Telling you of the years of hurt and abuse I had suffered at the hands of my ex-husband, revealing how inadequate I had felt when my marriage had failed and how I had been unable to even feel desire with another man since he had left. Your warmth and understanding endears you to me and your sexy and flirtatious ways tempted me to delve into the world of yearning for a man's touch on my body once again.

And that causes passion to erupt with volcanic strength, to dispel the cavernous aloneness we have both felt for such a long time. It has filled a void that has been empty within me for entirely too long.


I sigh and surrender to your embrace. How is it that a single hug can make me feel so at ease? Being lost in your arms is intensely blissful, washing away years of hurt and rejection, replacing them with feelings of acceptance and belonging.


Your tongue slips between my lips sending waves of electricity shooting down through my body awakening sensations long forgotten and quickly welcomed. You relinquish your hold on my hands only to slide your hands up my arms until you hold my face gently and kiss me with the tenderness of first love sweethearts and the passion of well-acquainted lovers. A subtle moan slips from my mouth as your tongue searches out mine, drawing it deeply into your waiting mouth. I give my mouth to you, openly and without reservation feeling your silken tongue stroking my lips before taking them gently between your teeth.

I gasped feeling that familiar wetness that only a man can bring on in a woman.

How wonderful it is to have someone resuscitate such a heated bodily response when I thought those feelings would forever be barred to me.

Your hot wet lips worked down to my delightfully sensitive neck and began to bite and suck the soft skin found there as your free hand manipulated the buttons of my blouse exposing the lace bra that restrain my taught breasts. This time it is your turn to moan. The sight of my breasts with nipples standing at attention was almost more than you could bear. You wanted me, now.

You proceeded to free my breasts from their confines, marveling at the nipples perched proudly on my soft small breasts. They seemed to call to you, begging you to be take and tease them. You were quick to oblige. Stooping down to my breasts, you flicked the erect nipple with the tip of your tongue and watched in amazement as it nearly doubled in size. I couldn't help being so responsive to your slightest touch. You can feel me tense and tremble as I've never done before.

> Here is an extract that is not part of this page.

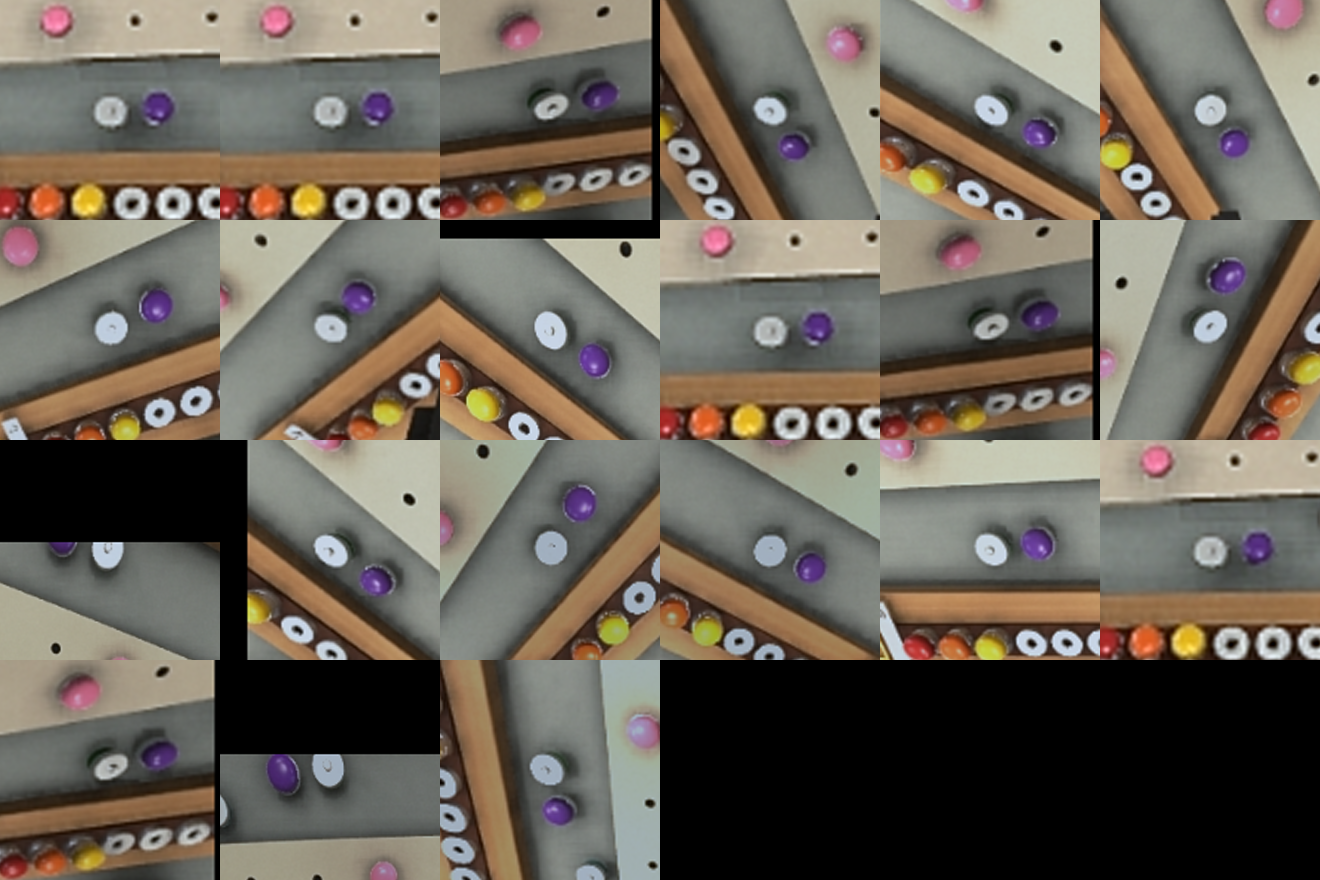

My body had a mind of its own as I trembled beneath your exquisite touch. Every sensation felt virgin and vibrant and consumed me totally. The wetness below graced my thighs with its presence. Without even thinking your hand automatically made its way between my thighs seeking the juices that you knew to be sweet. As your fingers glided gently over my clit I shuddered. Two fingers worked their way inside immersing themselves in the warm slippery wetness of my aching womanhood. I reach up and circle my nipple knowing the sensations it evokes in you.

The ache in your balls grew intense as your desire rose.

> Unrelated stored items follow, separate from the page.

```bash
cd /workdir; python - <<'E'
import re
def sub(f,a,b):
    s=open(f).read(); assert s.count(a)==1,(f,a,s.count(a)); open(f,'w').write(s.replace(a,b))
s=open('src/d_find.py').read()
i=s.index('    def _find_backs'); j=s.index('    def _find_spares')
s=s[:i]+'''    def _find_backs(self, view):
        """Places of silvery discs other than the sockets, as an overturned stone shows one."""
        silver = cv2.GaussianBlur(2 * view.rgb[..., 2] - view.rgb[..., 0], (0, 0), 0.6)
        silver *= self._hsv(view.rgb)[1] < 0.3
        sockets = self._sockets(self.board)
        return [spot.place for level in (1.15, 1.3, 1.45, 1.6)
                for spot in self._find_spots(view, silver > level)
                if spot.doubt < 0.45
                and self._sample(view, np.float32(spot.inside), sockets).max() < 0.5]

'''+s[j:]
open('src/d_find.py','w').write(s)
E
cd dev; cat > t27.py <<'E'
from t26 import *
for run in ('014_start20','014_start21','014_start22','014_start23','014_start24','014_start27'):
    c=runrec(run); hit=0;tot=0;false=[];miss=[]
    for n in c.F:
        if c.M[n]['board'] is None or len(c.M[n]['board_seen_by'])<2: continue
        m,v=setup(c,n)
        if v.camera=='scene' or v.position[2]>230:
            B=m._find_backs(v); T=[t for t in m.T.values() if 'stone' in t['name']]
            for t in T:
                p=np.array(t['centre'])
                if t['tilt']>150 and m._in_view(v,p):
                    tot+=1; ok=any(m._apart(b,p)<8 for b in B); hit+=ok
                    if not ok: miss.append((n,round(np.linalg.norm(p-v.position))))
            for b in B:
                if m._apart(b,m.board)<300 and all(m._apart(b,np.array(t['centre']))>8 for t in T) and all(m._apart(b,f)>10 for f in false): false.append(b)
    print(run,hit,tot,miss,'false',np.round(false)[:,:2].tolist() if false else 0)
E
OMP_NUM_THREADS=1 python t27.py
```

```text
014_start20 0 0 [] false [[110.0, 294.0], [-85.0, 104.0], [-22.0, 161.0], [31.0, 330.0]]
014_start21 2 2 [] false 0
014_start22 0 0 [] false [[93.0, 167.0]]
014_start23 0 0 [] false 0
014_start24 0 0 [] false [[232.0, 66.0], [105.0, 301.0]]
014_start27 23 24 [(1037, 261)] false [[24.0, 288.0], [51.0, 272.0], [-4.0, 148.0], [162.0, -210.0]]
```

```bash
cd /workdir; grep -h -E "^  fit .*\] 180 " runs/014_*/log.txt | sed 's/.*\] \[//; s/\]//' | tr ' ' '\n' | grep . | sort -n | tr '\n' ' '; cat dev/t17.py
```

"I want you to make love to me. I want you to show me what it is to be a woman again," I whisper in your ear. I knew you would be the one to reunite me with my sexuality.


"Oh baby, it will be my absolute pleasure to make love to you." And with that said, I took your hand leading you to my waiting bed.

Would it be the perfect encounter I had dreamed of? Would I be pleasing to you? I want to give you as much pleasure as you deserve.

It is important to me that I be as sexy and desirable to you as you are to me. I desperately need to know that I still have that sensual ability to make someone crumble at my touch. My ex-husband had certainly had no complaints. He claimed it was my best attribute. I had taken pride in my ability to pleasure my man, always seeking new and imaginative ways of keeping passion alive. It had worked until someone new came along.

That was then; this is now. Can I possibly measure up to your wants, your desires in a woman? Will you soon lose interest in me too? Will my world revert back to the dark void it was in when you reached through the darkness to awaken me? How long will we continue?